Soon after the triple-double, Biles shook off another restraint. Last year, she only performed the eye-poppingly difficult Yurchenko double pike vault with her coach Laurent Landi standing by to spot her—even though his presence incurred a mandatory 0.5-point deduction.

This time, he stood far back and just watched.

“She’s been doing it without him for a while now, and she just feels ready. Honestly, she was ready last year, I think Laurent was not ready last year,” said Cecile Landi, Biles’s other coach. “I think he needed to see her do it like she’s done it.”

To her coaches, these are all signs that “she’s mentally and physically fit,” Cecile Landi said. “She’s way more relaxed and enjoying competing and having fun, and truly, I think she really found why she’s doing it.”

Heading into the last Olympics, Biles had been able to simultaneously twist and turn in the air more than anyone else in the history of women’s gymnastics. Then, seemingly, she was left broken by the difficulty of what she was attempting, as well as the toll of an array of other pressures.

Those included the crushing expectation of being the undisputed favorite every time she pulled on a competition leotard, but also the burden of being the only self-identified survivor of Larry Nassar still competing in elite gymnastics.

Recently, Biles has openly connected the “twisties” that she experienced in Tokyo—a sudden loss of air awareness that is a well-known phenomenon to gymnasts—with the overwhelming levels of stress that she was under.

“It wasn’t just a mental injury that happened called the twisties,” she said in an interview on the Call Her Daddy podcast. “It’s compressing all of this shit for so many years—it just unfolded. You can’t compress trauma that much longer.”

What makes her triple-double especially astonishing now isn’t just the amount of twisting it requires—it’s how far Biles has had to come to attempt it again.

“Every time I went to the gym, it was kind of traumatizing. Every time I’d flip, I’d just get flashbacks to Tokyo: ‘I’m going to get lost. I’m going to get lost,’” she recalled on the podcast.

Biles was one of three Olympic all-around champions on the competition floor in Hartford, the 2016 winner lining up alongside Sunisa Lee, who won the most coveted crown in the sport in Tokyo in 2021, and the U.S. heroine of the 2012 London Games, Gabby Douglas.

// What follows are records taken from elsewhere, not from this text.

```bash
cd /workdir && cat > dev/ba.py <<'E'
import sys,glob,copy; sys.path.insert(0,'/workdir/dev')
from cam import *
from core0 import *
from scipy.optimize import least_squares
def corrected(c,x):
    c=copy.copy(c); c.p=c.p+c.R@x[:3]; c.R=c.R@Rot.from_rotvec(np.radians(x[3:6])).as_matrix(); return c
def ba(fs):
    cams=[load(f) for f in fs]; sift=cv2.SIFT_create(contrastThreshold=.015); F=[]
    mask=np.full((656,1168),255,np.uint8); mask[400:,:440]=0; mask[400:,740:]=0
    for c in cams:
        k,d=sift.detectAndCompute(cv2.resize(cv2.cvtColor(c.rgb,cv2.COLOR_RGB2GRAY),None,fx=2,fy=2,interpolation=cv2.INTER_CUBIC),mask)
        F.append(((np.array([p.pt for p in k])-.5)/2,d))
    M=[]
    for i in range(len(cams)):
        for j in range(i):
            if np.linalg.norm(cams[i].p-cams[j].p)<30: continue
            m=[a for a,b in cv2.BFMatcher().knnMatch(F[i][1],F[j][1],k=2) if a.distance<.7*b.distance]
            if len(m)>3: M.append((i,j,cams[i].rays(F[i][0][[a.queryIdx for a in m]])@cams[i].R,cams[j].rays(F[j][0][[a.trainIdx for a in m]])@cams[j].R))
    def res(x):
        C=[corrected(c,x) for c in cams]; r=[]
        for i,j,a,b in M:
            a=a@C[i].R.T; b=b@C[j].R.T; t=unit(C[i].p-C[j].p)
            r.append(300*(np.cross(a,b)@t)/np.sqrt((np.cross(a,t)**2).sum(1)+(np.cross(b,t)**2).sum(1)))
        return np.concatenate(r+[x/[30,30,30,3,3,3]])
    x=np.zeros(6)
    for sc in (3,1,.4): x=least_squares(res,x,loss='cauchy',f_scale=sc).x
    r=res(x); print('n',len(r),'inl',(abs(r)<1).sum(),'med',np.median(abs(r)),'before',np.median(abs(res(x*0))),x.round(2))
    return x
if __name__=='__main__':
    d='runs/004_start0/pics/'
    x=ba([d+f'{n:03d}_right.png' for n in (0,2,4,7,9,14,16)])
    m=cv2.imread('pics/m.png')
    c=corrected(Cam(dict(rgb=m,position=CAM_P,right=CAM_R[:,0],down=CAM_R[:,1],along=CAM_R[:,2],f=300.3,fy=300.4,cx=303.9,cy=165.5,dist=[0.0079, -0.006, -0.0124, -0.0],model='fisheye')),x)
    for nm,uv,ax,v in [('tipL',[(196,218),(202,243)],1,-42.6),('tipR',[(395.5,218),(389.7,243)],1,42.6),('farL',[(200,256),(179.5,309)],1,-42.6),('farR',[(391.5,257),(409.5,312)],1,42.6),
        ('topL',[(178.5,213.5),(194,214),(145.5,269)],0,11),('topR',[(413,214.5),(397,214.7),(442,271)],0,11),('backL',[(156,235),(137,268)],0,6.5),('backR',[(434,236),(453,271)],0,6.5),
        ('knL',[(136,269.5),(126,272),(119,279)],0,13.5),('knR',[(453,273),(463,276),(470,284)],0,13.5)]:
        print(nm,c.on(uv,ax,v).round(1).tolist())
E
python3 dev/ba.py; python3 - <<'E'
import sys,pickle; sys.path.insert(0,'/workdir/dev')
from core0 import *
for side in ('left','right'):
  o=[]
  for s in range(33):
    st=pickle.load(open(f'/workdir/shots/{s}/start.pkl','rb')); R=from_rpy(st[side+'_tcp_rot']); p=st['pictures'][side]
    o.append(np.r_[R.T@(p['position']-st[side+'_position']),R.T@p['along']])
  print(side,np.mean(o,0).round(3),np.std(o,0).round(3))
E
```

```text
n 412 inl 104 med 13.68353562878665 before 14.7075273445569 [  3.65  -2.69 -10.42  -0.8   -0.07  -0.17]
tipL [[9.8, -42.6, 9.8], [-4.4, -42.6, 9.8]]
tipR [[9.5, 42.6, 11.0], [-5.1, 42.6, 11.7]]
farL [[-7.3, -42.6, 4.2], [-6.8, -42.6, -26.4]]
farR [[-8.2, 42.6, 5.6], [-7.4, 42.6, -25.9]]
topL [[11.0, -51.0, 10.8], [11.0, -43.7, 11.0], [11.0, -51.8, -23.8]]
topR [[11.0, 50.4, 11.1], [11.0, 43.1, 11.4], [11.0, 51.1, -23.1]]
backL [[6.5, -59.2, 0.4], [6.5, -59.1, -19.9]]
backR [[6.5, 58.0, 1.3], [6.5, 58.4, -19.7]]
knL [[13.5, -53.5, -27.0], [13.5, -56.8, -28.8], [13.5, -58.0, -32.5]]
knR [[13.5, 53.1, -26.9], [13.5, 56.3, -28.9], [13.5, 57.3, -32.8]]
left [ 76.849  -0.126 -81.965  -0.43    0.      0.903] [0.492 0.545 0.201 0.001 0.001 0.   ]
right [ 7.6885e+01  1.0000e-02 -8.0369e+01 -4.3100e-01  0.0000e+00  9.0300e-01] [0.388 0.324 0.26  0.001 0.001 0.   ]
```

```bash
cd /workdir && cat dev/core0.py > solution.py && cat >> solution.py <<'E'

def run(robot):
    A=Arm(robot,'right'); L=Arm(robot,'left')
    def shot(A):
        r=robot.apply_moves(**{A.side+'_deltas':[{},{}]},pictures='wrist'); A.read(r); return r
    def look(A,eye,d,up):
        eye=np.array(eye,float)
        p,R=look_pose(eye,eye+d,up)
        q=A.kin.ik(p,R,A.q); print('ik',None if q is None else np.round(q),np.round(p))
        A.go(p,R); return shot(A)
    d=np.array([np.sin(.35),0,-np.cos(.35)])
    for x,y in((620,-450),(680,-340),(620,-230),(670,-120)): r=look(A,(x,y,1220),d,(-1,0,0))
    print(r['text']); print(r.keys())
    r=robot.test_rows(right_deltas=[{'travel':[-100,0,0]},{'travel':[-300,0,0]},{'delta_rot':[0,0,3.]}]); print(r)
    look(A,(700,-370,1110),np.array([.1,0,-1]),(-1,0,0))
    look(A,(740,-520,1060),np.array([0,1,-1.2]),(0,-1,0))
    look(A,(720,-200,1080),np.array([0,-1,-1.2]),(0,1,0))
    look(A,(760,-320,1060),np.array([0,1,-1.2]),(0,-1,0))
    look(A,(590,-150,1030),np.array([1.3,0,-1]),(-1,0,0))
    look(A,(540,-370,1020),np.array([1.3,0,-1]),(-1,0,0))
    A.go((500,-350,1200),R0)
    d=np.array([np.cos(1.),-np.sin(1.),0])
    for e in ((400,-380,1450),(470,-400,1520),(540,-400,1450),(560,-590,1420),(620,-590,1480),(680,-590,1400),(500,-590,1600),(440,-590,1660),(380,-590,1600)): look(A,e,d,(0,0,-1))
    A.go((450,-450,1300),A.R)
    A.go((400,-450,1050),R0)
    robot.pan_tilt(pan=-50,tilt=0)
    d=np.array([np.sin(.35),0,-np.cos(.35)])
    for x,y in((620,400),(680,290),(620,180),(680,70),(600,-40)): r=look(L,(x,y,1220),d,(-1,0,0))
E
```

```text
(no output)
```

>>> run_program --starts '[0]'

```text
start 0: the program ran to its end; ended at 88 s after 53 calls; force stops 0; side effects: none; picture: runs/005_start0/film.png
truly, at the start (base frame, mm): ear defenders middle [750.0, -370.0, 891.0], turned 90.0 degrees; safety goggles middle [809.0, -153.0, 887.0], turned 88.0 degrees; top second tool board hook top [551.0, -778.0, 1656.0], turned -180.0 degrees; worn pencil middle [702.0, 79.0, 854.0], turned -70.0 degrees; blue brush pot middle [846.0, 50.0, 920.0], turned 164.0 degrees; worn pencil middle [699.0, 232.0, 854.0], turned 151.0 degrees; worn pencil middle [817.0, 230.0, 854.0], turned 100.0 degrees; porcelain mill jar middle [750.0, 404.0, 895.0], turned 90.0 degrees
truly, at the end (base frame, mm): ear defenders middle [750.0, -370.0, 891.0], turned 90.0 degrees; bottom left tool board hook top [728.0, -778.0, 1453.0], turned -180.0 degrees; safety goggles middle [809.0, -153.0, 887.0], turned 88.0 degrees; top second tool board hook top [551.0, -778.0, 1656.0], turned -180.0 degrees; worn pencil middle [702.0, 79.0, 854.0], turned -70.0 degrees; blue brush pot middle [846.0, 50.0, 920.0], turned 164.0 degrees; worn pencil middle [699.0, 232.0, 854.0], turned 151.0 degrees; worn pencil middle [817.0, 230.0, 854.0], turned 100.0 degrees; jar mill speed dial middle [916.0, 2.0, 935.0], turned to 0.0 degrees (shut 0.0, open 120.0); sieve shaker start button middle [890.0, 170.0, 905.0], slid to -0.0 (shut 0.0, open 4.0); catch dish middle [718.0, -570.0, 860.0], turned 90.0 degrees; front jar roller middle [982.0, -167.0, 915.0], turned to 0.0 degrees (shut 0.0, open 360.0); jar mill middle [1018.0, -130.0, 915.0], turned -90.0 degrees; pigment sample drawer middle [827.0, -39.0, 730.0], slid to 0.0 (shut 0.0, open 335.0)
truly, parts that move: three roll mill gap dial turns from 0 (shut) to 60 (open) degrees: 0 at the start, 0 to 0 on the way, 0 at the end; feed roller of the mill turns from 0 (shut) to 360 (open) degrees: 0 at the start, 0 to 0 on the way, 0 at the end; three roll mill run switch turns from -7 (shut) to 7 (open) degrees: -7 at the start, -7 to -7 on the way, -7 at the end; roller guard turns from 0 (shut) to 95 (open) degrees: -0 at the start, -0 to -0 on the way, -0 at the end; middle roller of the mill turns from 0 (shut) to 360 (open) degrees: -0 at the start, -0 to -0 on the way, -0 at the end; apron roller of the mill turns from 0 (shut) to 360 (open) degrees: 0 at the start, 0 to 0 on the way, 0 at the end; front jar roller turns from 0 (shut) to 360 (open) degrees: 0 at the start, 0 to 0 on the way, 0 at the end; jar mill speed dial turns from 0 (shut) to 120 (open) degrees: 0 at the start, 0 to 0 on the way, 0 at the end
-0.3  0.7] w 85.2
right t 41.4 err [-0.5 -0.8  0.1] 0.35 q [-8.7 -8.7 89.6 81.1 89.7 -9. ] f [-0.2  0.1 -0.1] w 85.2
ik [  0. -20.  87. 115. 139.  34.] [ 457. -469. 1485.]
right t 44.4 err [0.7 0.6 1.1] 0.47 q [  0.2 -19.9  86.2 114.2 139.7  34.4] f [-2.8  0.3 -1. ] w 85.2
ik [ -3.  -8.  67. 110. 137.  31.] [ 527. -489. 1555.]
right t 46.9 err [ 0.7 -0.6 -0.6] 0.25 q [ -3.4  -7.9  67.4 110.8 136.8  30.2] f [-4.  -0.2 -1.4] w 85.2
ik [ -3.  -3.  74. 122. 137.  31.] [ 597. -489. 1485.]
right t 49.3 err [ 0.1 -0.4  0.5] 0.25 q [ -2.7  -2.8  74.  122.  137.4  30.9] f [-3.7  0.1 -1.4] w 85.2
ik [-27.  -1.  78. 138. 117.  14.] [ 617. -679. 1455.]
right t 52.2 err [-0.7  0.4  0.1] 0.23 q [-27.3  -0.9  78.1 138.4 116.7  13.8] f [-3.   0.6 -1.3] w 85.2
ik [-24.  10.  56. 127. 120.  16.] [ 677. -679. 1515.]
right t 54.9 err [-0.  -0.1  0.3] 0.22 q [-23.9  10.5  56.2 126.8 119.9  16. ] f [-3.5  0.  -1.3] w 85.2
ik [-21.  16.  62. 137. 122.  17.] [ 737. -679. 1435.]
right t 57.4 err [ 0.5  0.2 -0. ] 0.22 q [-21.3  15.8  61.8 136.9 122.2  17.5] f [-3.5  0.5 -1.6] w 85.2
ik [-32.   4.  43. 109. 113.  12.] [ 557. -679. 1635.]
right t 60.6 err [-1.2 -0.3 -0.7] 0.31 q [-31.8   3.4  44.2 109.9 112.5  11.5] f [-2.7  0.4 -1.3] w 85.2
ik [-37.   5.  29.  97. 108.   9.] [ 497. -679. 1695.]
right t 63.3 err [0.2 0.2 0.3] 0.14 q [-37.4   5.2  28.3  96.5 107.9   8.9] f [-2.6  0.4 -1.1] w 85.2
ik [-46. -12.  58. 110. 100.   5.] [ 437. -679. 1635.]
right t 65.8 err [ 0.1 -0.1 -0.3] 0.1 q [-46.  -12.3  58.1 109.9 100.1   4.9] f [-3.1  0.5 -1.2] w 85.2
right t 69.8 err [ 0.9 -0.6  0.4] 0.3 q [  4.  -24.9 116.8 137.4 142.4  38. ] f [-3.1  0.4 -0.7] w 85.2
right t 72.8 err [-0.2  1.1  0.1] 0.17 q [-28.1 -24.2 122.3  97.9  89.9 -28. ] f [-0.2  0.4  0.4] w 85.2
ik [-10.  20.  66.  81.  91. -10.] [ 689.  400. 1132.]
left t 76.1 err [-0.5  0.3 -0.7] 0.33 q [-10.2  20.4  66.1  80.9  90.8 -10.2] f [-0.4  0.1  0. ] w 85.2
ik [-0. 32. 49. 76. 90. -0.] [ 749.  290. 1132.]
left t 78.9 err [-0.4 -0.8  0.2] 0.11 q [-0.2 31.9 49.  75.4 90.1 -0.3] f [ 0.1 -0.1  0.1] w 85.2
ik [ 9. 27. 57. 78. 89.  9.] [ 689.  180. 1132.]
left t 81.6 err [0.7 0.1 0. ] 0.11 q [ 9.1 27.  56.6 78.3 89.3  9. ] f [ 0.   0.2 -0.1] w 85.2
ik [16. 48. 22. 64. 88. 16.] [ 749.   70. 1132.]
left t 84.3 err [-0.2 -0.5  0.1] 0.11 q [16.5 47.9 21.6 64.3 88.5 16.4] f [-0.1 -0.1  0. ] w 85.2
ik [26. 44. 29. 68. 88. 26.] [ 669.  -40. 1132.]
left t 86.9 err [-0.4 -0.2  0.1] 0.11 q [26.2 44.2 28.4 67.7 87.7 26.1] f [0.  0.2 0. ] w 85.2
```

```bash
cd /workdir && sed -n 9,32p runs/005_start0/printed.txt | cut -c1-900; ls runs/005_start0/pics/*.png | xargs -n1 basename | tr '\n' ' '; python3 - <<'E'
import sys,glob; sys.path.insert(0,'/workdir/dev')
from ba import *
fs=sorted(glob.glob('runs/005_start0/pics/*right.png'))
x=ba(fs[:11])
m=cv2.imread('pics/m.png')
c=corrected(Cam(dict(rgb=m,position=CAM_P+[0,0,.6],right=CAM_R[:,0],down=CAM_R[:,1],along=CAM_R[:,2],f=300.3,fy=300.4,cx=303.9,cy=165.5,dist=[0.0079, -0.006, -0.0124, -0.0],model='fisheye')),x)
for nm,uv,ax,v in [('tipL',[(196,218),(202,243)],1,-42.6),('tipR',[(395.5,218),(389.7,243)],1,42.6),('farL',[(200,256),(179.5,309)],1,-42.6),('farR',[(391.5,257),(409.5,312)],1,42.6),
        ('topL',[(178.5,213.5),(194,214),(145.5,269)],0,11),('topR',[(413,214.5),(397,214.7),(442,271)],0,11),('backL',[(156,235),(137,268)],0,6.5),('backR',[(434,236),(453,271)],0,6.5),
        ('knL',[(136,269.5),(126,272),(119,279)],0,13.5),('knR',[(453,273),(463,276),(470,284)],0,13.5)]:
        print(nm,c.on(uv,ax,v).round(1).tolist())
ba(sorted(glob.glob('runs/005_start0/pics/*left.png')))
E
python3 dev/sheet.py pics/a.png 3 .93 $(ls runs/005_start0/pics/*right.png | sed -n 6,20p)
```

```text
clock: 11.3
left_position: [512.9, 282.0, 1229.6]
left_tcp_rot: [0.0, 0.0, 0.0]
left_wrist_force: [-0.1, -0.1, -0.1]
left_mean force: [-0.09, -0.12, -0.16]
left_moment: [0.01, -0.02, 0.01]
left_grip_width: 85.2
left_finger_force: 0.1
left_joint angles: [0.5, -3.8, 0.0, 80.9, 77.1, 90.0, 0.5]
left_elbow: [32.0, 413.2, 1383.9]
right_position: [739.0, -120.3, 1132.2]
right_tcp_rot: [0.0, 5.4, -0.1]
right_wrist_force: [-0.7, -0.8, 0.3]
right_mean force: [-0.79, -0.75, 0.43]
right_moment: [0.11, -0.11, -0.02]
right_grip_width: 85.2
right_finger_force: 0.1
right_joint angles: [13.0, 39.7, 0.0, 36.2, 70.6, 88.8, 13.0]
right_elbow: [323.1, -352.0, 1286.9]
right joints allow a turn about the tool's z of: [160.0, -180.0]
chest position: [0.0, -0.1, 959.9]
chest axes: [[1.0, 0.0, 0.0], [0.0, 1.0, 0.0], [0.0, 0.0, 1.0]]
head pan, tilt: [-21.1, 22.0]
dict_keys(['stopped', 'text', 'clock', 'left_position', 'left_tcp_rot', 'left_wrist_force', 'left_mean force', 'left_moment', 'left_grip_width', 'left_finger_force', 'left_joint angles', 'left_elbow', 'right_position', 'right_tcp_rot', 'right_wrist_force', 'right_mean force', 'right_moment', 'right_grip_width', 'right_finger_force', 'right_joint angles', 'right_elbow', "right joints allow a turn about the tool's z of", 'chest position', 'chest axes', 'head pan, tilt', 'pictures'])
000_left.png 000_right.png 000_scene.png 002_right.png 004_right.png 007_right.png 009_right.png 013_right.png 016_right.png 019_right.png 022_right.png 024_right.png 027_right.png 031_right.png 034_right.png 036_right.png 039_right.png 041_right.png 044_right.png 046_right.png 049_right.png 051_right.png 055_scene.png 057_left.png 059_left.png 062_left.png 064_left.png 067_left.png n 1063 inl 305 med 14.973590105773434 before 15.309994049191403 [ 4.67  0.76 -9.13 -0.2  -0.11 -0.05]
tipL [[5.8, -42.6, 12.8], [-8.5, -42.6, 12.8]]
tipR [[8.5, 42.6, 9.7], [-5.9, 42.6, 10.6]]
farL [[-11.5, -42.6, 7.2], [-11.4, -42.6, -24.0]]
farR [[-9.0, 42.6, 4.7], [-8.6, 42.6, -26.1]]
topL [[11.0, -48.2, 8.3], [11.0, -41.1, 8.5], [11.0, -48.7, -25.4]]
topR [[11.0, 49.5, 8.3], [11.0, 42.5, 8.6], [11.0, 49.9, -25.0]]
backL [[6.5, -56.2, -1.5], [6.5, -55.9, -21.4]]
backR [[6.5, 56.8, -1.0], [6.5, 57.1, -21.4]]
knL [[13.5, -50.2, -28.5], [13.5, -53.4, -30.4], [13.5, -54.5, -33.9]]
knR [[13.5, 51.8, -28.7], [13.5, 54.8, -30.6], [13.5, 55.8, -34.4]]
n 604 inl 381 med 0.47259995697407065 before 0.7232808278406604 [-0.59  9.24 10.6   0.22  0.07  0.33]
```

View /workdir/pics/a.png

Douglas, now 28 years old, was trying to get a qualifying score that would allow her to compete in the all-around competition at the U.S. championships in two weeks. But she had a disastrous opening on the uneven bars, coming off twice.

She finished the routine, urged on by a crowd chanting “Gabby, Gabby,” but withdrew from competing on the other three apparatus.

Lee, who is 21 years old, has been diagnosed with kidney diseases that severely hampered her ability to train in the last year. She turned in solid performances on the balance beam, floor and vault, and will debut a new uneven bars routine later in the month.

“I really just wanted to get out there and compete again,” Lee said. “We’re still working on that routine and it’ll be a surprise for the next couple of competitions.”

Even in a field that sounds like a gymnastics fan’s fever dream, though, the suspense was all around Biles—and how she would look when the season-end is Paris, with the five Olympic rings that make everything different.

What she showed is just how much stronger she is.